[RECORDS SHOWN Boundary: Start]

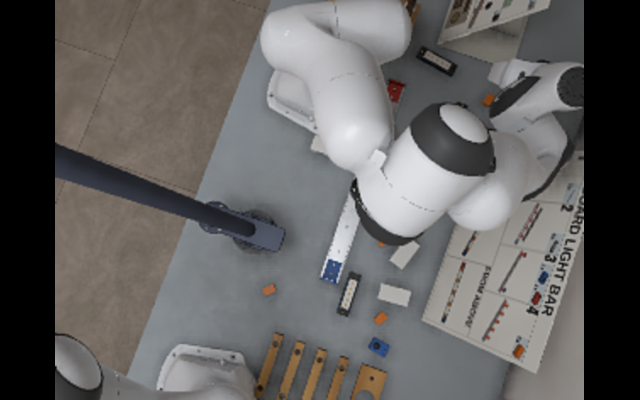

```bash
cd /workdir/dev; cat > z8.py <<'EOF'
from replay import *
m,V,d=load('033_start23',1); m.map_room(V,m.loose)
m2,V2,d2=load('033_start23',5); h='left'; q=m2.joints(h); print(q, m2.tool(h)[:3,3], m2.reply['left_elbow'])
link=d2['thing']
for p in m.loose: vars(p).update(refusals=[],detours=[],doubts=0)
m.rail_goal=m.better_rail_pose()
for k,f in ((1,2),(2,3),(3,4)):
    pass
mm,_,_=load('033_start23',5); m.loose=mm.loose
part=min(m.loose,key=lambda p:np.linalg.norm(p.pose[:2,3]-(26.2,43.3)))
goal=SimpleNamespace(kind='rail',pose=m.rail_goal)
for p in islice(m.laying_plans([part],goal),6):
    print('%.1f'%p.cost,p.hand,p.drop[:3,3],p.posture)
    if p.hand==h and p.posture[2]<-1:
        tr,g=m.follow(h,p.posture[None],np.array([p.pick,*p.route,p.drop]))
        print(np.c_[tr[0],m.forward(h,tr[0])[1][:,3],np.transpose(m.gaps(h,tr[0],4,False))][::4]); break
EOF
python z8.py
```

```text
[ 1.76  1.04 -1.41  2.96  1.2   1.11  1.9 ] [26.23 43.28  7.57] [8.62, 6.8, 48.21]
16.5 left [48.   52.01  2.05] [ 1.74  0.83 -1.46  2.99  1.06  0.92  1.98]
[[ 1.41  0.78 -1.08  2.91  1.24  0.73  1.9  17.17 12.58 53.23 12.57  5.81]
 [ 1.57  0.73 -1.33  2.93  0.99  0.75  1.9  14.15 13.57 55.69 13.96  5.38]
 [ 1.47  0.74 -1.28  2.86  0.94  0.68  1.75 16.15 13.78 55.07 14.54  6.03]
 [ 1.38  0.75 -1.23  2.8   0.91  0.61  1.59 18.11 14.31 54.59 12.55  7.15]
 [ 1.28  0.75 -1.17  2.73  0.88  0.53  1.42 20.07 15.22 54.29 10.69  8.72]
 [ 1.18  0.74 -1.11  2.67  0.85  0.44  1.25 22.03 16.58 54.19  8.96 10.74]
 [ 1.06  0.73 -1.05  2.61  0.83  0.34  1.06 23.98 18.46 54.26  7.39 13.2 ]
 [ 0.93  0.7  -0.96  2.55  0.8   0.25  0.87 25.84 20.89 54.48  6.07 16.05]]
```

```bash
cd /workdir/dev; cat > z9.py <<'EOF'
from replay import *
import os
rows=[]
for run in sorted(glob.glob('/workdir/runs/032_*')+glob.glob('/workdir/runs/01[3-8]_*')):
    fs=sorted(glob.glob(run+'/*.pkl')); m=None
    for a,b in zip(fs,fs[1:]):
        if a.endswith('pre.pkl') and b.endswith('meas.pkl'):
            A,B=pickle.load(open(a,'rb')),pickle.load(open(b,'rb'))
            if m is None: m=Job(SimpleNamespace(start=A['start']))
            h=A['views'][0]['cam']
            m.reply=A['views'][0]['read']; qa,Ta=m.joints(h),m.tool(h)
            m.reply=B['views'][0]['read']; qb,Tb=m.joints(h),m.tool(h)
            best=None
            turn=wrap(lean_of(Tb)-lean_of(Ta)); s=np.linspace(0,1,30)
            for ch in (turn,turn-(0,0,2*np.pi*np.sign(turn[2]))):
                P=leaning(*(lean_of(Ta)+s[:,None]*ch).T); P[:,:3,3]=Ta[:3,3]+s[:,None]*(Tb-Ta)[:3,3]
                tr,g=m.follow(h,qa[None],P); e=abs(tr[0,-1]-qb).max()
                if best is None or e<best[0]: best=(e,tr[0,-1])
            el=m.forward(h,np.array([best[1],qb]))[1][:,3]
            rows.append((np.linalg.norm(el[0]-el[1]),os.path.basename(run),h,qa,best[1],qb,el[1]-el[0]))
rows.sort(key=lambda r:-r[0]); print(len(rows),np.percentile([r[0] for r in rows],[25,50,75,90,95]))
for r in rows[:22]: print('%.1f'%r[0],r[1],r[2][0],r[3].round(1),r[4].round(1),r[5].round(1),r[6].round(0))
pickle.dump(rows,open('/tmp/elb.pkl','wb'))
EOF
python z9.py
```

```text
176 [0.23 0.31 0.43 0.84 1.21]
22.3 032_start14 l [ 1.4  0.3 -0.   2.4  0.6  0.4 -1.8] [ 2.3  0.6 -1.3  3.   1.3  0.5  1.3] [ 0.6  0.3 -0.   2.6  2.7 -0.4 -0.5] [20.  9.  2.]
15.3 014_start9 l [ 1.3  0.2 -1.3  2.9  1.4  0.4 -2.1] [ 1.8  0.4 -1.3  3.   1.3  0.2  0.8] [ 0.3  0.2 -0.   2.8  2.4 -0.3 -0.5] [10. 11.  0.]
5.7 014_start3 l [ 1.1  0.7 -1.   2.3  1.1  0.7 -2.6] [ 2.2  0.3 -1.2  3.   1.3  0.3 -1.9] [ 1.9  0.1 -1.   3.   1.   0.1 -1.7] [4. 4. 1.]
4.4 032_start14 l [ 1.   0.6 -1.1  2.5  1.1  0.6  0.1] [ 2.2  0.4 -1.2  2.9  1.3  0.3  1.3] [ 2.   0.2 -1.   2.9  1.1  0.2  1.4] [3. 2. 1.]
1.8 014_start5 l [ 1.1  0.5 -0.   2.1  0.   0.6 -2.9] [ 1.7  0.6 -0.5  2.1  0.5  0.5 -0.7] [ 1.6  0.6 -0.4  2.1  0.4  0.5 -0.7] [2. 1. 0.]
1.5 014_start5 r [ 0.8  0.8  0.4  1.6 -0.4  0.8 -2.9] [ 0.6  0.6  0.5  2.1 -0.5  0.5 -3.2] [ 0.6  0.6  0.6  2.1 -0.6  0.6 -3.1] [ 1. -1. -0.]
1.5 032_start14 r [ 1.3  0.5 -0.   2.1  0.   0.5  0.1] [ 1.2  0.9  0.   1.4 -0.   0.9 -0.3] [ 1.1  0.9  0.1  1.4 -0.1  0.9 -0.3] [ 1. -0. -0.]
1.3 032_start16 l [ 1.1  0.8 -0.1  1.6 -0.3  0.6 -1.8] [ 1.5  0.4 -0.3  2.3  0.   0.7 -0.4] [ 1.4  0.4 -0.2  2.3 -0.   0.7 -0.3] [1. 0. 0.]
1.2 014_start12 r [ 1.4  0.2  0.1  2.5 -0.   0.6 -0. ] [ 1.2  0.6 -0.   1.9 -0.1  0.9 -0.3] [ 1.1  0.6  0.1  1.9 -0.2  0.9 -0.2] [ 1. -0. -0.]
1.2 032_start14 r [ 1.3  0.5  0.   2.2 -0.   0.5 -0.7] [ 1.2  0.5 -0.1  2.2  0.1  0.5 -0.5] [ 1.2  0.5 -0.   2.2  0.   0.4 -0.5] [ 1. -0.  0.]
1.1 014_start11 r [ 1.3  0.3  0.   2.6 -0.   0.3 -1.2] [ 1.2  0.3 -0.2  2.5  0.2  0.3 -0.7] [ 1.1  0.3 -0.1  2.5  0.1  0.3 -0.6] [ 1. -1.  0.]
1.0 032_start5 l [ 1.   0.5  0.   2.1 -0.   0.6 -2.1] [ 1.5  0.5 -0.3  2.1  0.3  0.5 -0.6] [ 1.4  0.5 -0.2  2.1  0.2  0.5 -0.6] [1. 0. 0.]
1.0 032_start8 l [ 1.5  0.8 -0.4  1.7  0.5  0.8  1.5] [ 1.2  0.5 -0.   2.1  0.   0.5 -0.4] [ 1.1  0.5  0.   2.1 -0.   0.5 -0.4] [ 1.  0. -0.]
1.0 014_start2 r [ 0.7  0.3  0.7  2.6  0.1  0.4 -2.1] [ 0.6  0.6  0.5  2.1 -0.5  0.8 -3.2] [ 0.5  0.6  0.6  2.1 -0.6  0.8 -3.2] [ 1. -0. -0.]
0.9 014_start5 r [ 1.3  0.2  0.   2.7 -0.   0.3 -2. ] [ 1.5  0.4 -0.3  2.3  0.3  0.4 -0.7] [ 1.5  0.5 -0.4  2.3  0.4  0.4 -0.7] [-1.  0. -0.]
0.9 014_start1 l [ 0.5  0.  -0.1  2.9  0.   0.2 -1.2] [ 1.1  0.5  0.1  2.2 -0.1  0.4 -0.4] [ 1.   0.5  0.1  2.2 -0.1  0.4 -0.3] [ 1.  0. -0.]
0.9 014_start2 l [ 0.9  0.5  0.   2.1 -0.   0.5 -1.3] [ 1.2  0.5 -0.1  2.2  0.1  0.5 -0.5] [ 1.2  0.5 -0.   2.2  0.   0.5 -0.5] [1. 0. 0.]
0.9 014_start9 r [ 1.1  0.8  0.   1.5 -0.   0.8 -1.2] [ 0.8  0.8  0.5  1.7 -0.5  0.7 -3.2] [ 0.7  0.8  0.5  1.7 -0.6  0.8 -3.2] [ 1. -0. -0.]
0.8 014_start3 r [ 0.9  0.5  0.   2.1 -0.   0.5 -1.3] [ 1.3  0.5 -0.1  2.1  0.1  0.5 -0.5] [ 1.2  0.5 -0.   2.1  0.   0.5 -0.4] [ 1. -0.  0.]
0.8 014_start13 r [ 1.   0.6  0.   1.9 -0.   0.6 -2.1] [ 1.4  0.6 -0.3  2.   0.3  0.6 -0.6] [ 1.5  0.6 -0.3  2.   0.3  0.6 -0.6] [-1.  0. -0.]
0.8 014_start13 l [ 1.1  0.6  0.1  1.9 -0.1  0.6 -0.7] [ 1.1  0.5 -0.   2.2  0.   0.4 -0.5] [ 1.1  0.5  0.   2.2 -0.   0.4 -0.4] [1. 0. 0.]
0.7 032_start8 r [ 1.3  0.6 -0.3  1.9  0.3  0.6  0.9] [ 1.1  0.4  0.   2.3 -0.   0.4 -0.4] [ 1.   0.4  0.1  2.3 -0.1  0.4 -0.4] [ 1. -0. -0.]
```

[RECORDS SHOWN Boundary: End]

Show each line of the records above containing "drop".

    print('%.1f'%p.cost,p.hand,p.drop[:3,3],p.posture)
        tr,g=m.follow(h,p.posture[None],np.array([p.pick,*p.route,p.drop]))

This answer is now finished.